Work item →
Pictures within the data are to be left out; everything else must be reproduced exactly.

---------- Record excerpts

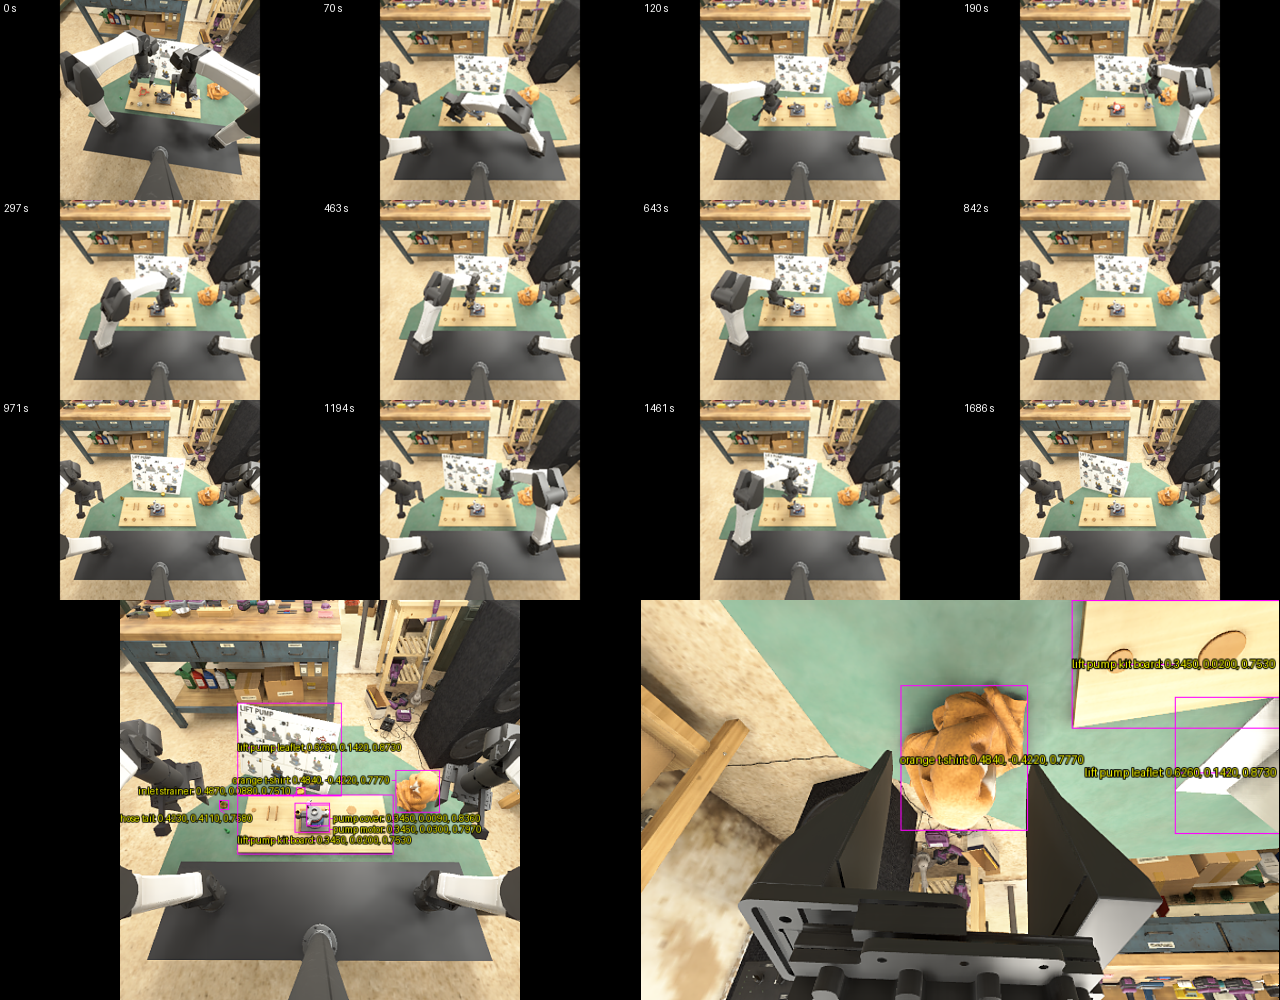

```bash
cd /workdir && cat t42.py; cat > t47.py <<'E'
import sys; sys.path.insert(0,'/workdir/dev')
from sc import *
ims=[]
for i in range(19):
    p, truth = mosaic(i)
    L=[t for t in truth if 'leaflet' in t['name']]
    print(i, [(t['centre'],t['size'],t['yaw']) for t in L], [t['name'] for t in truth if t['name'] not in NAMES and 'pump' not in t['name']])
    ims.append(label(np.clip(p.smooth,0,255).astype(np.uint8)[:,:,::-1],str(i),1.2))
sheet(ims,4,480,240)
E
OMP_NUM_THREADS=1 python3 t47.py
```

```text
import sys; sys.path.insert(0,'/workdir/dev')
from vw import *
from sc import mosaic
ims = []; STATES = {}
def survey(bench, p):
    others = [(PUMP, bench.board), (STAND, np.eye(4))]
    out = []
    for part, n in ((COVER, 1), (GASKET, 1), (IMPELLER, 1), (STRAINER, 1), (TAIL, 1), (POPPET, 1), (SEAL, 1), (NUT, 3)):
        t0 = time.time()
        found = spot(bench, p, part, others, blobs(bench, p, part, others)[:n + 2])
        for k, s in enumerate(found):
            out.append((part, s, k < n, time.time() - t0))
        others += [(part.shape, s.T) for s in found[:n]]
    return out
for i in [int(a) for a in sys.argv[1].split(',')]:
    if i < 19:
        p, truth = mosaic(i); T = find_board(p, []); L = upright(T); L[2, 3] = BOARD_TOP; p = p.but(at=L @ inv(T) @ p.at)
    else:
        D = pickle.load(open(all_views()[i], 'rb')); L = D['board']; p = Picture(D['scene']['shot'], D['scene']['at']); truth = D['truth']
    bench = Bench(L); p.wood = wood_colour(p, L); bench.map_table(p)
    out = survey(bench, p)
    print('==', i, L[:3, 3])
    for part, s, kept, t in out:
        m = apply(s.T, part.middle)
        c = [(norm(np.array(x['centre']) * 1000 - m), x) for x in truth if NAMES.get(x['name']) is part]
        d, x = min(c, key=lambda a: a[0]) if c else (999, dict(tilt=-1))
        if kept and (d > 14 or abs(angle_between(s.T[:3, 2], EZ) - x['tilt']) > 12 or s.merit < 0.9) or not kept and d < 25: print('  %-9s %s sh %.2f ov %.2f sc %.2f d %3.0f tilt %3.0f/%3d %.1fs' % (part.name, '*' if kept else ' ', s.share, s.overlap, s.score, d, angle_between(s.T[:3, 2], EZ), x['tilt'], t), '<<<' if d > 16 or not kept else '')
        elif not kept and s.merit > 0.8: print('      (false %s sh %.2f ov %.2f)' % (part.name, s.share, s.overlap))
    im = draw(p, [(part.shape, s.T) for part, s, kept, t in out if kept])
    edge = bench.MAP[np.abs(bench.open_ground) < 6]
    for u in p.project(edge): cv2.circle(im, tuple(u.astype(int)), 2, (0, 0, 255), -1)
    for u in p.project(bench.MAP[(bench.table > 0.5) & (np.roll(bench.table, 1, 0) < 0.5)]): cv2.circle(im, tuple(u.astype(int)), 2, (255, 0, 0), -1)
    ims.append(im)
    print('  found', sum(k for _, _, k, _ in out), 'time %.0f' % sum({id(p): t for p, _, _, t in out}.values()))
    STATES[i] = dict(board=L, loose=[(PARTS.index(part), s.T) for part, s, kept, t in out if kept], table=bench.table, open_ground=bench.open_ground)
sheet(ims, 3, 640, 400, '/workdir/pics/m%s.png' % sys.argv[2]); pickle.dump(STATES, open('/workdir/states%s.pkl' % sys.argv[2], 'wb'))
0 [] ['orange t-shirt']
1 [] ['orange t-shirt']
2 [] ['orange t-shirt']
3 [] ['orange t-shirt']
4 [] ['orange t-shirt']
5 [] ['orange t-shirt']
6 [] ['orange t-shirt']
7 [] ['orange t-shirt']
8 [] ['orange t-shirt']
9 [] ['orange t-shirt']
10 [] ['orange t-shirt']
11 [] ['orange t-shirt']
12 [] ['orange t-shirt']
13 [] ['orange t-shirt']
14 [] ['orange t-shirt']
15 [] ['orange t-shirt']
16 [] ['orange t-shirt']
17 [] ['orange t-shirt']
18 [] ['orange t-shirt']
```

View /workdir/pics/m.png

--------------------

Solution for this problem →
```bash
cd /workdir && cat t42.py; cat > t47.py <<'E'
import sys; sys.path.insert(0,'/workdir/dev')
from sc import *
ims=[]
for i in range(19):
    p, truth = mosaic(i)
    L=[t for t in truth if 'leaflet' in t['name']]
    print(i, [(t['centre'],t['size'],t['yaw']) for t in L], [t['name'] for t in truth if t['name'] not in NAMES and 'pump' not in t['name']])
    ims.append(label(np.clip(p.smooth,0,255).astype(np.uint8)[:,:,::-1],str(i),1.2))
sheet(ims,4,480,240)
E
OMP_NUM_THREADS=1 python3 t47.py
```

```text
import sys; sys.path.insert(0,'/workdir/dev')
from vw import *
from sc import mosaic
ims = []; STATES = {}
def survey(bench, p):
    others = [(PUMP, bench.board), (STAND, np.eye(4))]
    out = []
    for part, n in ((COVER, 1), (GASKET, 1), (IMPELLER, 1), (STRAINER, 1), (TAIL, 1), (POPPET, 1), (SEAL, 1), (NUT, 3)):
        t0 = time.time()
        found = spot(bench, p, part, others, blobs(bench, p, part, others)[:n + 2])
        for k, s in enumerate(found):
            out.append((part, s, k < n, time.time() - t0))
        others += [(part.shape, s.T) for s in found[:n]]
    return out
for i in [int(a) for a in sys.argv[1].split(',')]:
    if i < 19:
        p, truth = mosaic(i); T = find_board(p, []); L = upright(T); L[2, 3] = BOARD_TOP; p = p.but(at=L @ inv(T) @ p.at)
    else:
        D = pickle.load(open(all_views()[i], 'rb')); L = D['board']; p = Picture(D['scene']['shot'], D['scene']['at']); truth = D['truth']
    bench = Bench(L); p.wood = wood_colour(p, L); bench.map_table(p)
    out = survey(bench, p)
    print('==', i, L[:3, 3])
    for part, s, kept, t in out:
        m = apply(s.T, part.middle)
        c = [(norm(np.array(x['centre']) * 1000 - m), x) for x in truth if NAMES.get(x['name']) is part]
        d, x = min(c, key=lambda a: a[0]) if c else (999, dict(tilt=-1))
        if kept and (d > 14 or abs(angle_between(s.T[:3, 2], EZ) - x['tilt']) > 12 or s.merit < 0.9) or not kept and d < 25: print('  %-9s %s sh %.2f ov %.2f sc %.2f d %3.0f tilt %3.0f/%3d %.1fs' % (part.name, '*' if kept else ' ', s.share, s.overlap, s.score, d, angle_between(s.T[:3, 2], EZ), x['tilt'], t), '<<<' if d > 16 or not kept else '')
        elif not kept and s.merit > 0.8: print('      (false %s sh %.2f ov %.2f)' % (part.name, s.share, s.overlap))
    im = draw(p, [(part.shape, s.T) for part, s, kept, t in out if kept])
    edge = bench.MAP[np.abs(bench.open_ground) < 6]
    for u in p.project(edge): cv2.circle(im, tuple(u.astype(int)), 2, (0, 0, 255), -1)
    for u in p.project(bench.MAP[(bench.table > 0.5) & (np.roll(bench.table, 1, 0) < 0.5)]): cv2.circle(im, tuple(u.astype(int)), 2, (255, 0, 0), -1)
    ims.append(im)
    print('  found', sum(k for _, _, k, _ in out), 'time %.0f' % sum({id(p): t for p, _, _, t in out}.values()))
    STATES[i] = dict(board=L, loose=[(PARTS.index(part), s.T) for part, s, kept, t in out if kept], table=bench.table, open_ground=bench.open_ground)
sheet(ims, 3, 640, 400, '/workdir/pics/m%s.png' % sys.argv[2]); pickle.dump(STATES, open('/workdir/states%s.pkl' % sys.argv[2], 'wb'))
0 [] ['orange t-shirt']
1 [] ['orange t-shirt']
2 [] ['orange t-shirt']
3 [] ['orange t-shirt']
4 [] ['orange t-shirt']
5 [] ['orange t-shirt']
6 [] ['orange t-shirt']
7 [] ['orange t-shirt']
8 [] ['orange t-shirt']
9 [] ['orange t-shirt']
10 [] ['orange t-shirt']
11 [] ['orange t-shirt']
12 [] ['orange t-shirt']
13 [] ['orange t-shirt']
14 [] ['orange t-shirt']
15 [] ['orange t-shirt']
16 [] ['orange t-shirt']
17 [] ['orange t-shirt']
18 [] ['orange t-shirt']
```

View /workdir/pics/m.png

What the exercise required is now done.